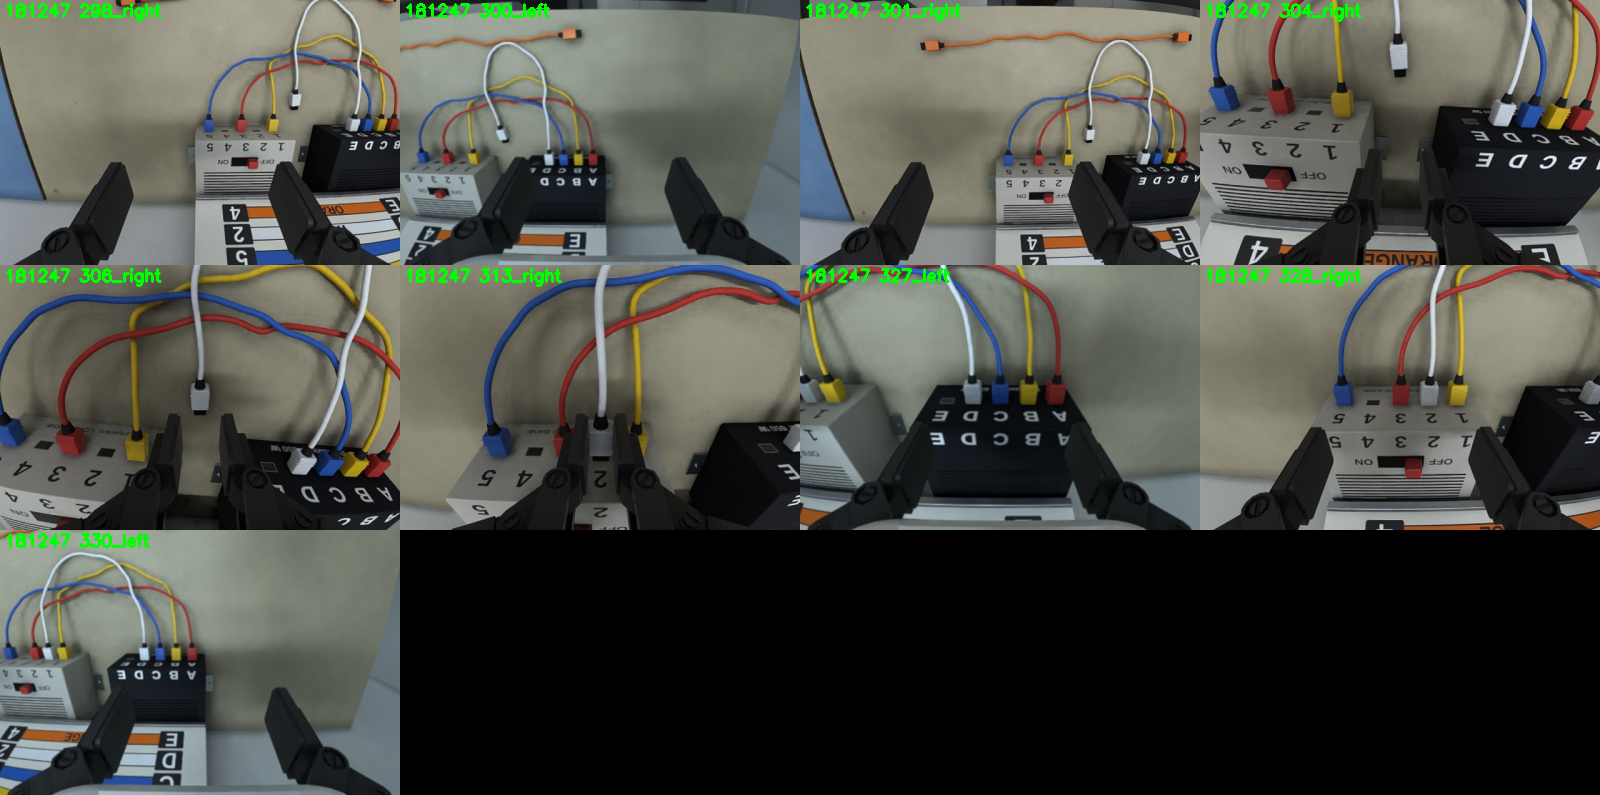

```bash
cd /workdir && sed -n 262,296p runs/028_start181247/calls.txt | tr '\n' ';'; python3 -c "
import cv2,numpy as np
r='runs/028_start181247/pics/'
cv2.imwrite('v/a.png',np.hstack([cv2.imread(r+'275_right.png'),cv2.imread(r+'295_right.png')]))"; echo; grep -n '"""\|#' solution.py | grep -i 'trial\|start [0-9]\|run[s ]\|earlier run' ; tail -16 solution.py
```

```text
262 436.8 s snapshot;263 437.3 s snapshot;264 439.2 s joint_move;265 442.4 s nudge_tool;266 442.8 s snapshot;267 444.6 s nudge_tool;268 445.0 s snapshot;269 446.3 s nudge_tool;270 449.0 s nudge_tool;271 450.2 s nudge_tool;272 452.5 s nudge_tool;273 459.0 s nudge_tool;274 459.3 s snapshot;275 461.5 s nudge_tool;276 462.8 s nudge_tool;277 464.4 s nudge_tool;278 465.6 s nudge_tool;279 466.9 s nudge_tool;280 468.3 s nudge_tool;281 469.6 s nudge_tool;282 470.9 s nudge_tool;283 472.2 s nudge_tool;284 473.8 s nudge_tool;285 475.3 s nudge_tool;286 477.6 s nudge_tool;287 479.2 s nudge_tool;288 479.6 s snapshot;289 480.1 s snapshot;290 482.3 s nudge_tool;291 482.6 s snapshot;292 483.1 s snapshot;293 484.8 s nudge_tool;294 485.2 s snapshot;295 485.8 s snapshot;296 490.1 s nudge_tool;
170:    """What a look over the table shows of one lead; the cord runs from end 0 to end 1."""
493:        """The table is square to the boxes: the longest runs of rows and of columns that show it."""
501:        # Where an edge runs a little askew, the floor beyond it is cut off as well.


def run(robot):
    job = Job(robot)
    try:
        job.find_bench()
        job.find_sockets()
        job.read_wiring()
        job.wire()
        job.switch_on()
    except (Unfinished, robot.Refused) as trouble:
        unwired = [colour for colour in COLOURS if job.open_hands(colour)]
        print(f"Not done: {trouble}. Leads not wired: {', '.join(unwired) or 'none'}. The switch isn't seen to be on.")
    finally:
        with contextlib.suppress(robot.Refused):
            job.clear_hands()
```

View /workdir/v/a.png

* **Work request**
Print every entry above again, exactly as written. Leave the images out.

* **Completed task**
```bash
cd /workdir && sed -n 262,296p runs/028_start181247/calls.txt | tr '\n' ';'; python3 -c "
import cv2,numpy as np
r='runs/028_start181247/pics/'
cv2.imwrite('v/a.png',np.hstack([cv2.imread(r+'275_right.png'),cv2.imread(r+'295_right.png')]))"; echo; grep -n '"""\|#' solution.py | grep -i 'trial\|start [0-9]\|run[s ]\|earlier run' ; tail -16 solution.py
```

```text
262 436.8 s snapshot;263 437.3 s snapshot;264 439.2 s joint_move;265 442.4 s nudge_tool;266 442.8 s snapshot;267 444.6 s nudge_tool;268 445.0 s snapshot;269 446.3 s nudge_tool;270 449.0 s nudge_tool;271 450.2 s nudge_tool;272 452.5 s nudge_tool;273 459.0 s nudge_tool;274 459.3 s snapshot;275 461.5 s nudge_tool;276 462.8 s nudge_tool;277 464.4 s nudge_tool;278 465.6 s nudge_tool;279 466.9 s nudge_tool;280 468.3 s nudge_tool;281 469.6 s nudge_tool;282 470.9 s nudge_tool;283 472.2 s nudge_tool;284 473.8 s nudge_tool;285 475.3 s nudge_tool;286 477.6 s nudge_tool;287 479.2 s nudge_tool;288 479.6 s snapshot;289 480.1 s snapshot;290 482.3 s nudge_tool;291 482.6 s snapshot;292 483.1 s snapshot;293 484.8 s nudge_tool;294 485.2 s snapshot;295 485.8 s snapshot;296 490.1 s nudge_tool;
170:    """What a look over the table shows of one lead; the cord runs from end 0 to end 1."""
493:        """The table is square to the boxes: the longest runs of rows and of columns that show it."""
501:        # Where an edge runs a little askew, the floor beyond it is cut off as well.


def run(robot):
    job = Job(robot)
    try:
        job.find_bench()
        job.find_sockets()
        job.read_wiring()
        job.wire()
        job.switch_on()
    except (Unfinished, robot.Refused) as trouble:
        unwired = [colour for colour in COLOURS if job.open_hands(colour)]
        print(f"Not done: {trouble}. Leads not wired: {', '.join(unwired) or 'none'}. The switch isn't seen to be on.")
    finally:
        with contextlib.suppress(robot.Refused):
            job.clear_hands()
```

View /workdir/v/a.png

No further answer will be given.